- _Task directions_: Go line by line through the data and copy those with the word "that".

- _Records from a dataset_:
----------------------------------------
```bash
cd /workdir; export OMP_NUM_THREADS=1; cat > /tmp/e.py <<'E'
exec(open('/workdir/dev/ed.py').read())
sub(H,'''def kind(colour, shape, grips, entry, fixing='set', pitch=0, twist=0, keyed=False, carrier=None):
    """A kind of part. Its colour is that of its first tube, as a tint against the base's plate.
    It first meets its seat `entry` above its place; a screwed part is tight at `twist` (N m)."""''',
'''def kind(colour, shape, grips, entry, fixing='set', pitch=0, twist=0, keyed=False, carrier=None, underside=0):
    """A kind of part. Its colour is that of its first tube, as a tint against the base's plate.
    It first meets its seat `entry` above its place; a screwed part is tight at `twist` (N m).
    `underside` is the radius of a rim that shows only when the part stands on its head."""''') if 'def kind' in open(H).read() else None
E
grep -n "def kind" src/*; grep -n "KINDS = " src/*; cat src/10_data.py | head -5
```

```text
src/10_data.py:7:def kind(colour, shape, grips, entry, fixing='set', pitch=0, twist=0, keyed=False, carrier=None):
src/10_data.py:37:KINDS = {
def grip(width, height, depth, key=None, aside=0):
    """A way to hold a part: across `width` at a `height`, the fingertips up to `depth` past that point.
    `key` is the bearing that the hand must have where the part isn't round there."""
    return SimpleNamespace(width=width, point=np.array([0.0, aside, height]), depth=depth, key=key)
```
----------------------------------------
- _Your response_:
    """A kind of part. Its colour is that of its first tube, as a tint against the base's plate.
    """A kind of part. Its colour is that of its first tube, as a tint against the base's plate.
    `underside` is the radius of a rim that shows only when the part stands on its head."""''') if 'def kind' in open(H).read() else None
    """A way to hold a part: across `width` at a `height`, the fingertips up to `depth` past that point.
    `key` is the bearing that the hand must have where the part isn't round there."""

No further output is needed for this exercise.